The global community remained idle even when
Smotrich declared on May 6, 2025, that Gaza would be “entirely
destroyed” and the population “concentrated in a narrow strip.” Today, that
vision is a reality: a genocide-fatigued population is confined to roughly 45%
of the territory, while the remainder stays empty under Israeli military
control.
Netanyahu himself, who has stretched the state of
exception beyond any predecessor, defined this new reality during a cabinet meeting on
October 26, 2025: “Israel is a sovereign state… Our security policy is in our
own hands. Israel does not seek anyone’s approval for that.” Here, Netanyahu
defines sovereignty as the raw power to act – genocide included – without
regard for international law or human rights.

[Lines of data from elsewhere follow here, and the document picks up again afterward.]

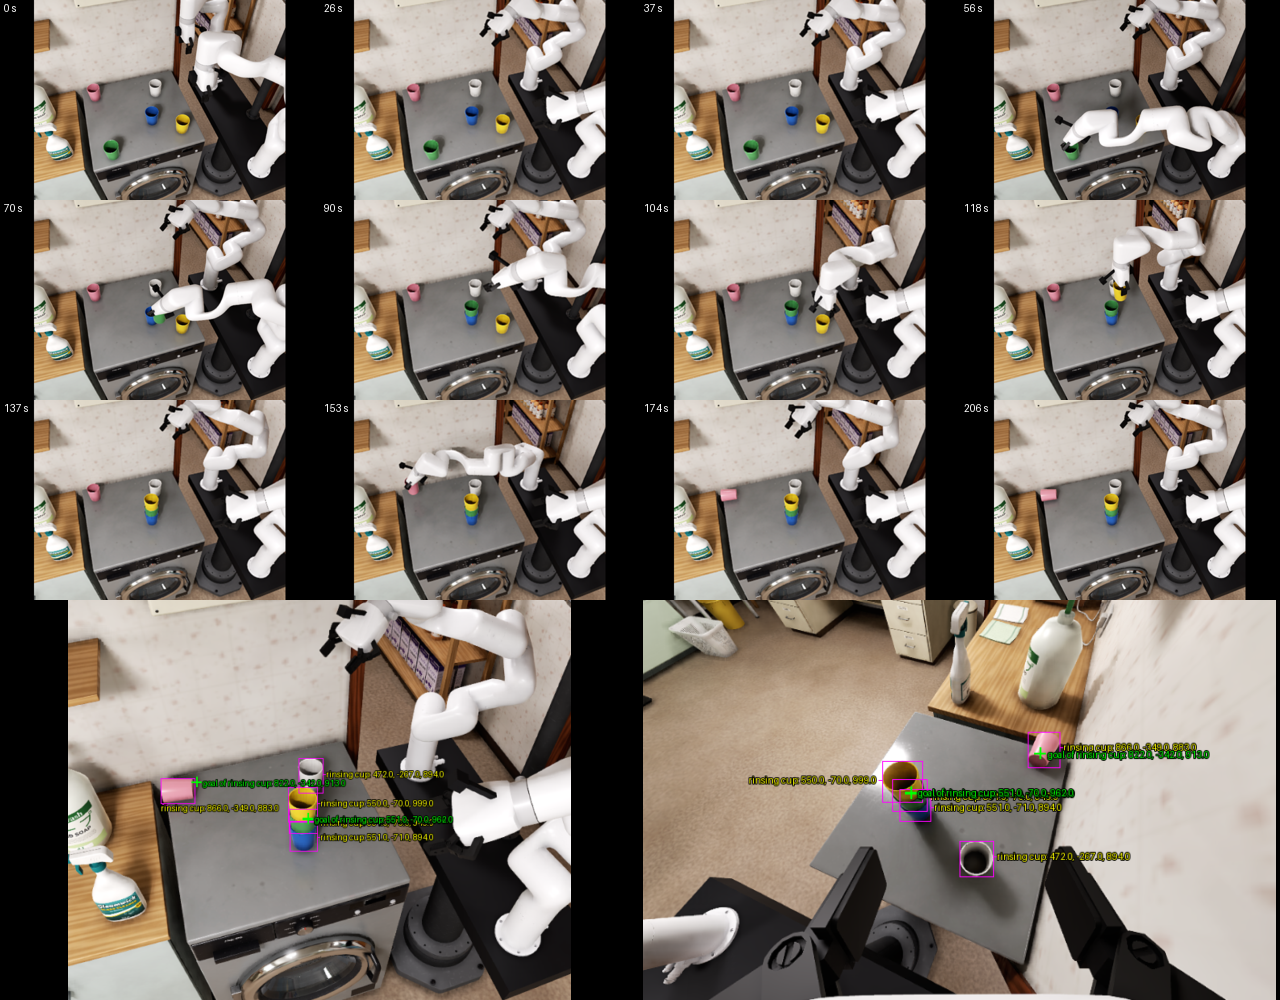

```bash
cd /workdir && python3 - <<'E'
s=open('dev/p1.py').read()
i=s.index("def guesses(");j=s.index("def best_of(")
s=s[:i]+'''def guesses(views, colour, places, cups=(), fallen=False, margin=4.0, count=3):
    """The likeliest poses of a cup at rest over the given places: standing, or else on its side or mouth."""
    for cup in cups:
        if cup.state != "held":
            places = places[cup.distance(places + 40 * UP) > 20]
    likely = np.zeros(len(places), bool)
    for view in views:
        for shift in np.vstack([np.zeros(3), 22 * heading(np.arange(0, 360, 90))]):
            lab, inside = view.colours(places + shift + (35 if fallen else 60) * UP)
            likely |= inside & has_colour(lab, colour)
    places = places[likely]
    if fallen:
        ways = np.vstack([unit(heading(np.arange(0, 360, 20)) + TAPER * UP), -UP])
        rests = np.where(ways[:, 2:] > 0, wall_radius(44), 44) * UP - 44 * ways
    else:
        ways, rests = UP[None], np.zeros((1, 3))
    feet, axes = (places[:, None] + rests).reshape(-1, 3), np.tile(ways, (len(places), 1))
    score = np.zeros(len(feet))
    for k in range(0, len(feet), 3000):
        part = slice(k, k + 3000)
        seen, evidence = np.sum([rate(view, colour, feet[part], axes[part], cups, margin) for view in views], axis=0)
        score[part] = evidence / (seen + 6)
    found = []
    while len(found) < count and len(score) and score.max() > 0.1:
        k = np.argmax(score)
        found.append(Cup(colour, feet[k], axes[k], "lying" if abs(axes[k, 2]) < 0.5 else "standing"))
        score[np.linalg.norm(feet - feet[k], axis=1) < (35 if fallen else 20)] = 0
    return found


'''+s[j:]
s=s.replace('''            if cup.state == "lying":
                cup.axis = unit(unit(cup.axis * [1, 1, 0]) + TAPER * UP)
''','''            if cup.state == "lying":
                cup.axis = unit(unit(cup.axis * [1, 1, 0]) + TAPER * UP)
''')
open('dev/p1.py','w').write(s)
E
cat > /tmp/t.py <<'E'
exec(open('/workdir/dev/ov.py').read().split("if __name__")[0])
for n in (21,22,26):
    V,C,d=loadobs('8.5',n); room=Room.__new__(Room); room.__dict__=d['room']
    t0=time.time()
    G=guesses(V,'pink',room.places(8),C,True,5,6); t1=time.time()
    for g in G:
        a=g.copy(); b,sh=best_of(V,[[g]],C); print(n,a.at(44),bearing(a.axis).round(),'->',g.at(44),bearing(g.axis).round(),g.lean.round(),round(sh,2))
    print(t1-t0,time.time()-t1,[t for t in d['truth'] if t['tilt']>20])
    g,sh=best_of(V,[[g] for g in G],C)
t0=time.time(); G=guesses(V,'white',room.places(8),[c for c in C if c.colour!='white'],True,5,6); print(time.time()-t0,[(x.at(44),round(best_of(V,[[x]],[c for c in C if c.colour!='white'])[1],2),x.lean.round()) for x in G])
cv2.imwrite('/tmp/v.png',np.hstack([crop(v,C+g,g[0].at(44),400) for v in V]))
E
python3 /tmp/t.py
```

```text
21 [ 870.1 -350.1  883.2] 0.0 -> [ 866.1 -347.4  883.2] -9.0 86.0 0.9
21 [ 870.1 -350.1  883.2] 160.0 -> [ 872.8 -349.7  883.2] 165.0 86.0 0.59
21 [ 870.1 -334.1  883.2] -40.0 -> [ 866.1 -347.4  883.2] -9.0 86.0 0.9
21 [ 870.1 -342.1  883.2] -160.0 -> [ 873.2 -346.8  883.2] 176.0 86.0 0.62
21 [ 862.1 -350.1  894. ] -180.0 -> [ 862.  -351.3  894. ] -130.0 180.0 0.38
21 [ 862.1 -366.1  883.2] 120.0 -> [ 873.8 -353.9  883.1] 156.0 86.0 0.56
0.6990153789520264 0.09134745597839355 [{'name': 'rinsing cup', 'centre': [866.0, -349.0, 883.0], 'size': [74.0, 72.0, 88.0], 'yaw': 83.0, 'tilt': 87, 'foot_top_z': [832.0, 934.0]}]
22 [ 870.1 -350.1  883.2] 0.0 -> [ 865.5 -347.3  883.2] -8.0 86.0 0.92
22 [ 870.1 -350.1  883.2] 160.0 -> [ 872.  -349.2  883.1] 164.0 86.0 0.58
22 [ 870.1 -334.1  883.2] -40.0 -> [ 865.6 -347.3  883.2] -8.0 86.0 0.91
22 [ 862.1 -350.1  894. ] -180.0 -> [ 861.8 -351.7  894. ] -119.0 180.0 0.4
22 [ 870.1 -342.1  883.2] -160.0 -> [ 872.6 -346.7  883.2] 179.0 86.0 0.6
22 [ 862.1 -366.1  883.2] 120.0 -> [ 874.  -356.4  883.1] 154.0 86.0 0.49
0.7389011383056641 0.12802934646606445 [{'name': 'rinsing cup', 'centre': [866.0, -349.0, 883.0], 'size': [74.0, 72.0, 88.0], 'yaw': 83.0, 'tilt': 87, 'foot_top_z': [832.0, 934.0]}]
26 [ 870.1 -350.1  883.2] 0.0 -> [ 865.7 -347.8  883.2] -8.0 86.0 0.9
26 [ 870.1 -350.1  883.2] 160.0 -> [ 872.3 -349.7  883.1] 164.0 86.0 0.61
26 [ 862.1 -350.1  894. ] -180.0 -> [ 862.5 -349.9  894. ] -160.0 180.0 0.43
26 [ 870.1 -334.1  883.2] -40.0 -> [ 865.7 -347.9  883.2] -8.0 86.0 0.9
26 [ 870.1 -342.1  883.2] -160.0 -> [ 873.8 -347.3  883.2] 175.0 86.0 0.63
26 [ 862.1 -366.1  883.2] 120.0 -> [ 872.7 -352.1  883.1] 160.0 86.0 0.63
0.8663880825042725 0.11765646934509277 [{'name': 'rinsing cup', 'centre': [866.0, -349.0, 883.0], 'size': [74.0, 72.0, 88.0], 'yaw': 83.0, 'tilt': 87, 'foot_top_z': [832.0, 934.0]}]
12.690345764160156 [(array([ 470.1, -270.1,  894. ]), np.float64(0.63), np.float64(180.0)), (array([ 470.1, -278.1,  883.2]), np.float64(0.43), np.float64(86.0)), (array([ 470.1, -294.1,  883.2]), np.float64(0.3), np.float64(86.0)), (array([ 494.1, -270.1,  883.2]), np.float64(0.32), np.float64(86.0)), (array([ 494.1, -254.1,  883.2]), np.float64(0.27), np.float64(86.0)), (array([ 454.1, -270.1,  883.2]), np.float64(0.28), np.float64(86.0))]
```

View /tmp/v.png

If all states adopted this, the world would fall into
a lawless frenzy. In his seminal State of Exception, Giorgio Agamben diagnosed this “void” – a space where law is suspended but
“force of law” remains as pure violence. While his recent stances have divided
the academic community, his critique of the exception as a permanent tool of
governance remains an indispensable lens for understanding the erasure of
Palestinian life.
Israel has already created that void. In the hands of
a genocidal settler-colonial society, the state of exception is a relentless
nightmare that will not stop at the borders of Palestine. If this “exception”
is allowed to become the permanent regional rule, no nation in the Middle East
will be spared. Time is of the essence.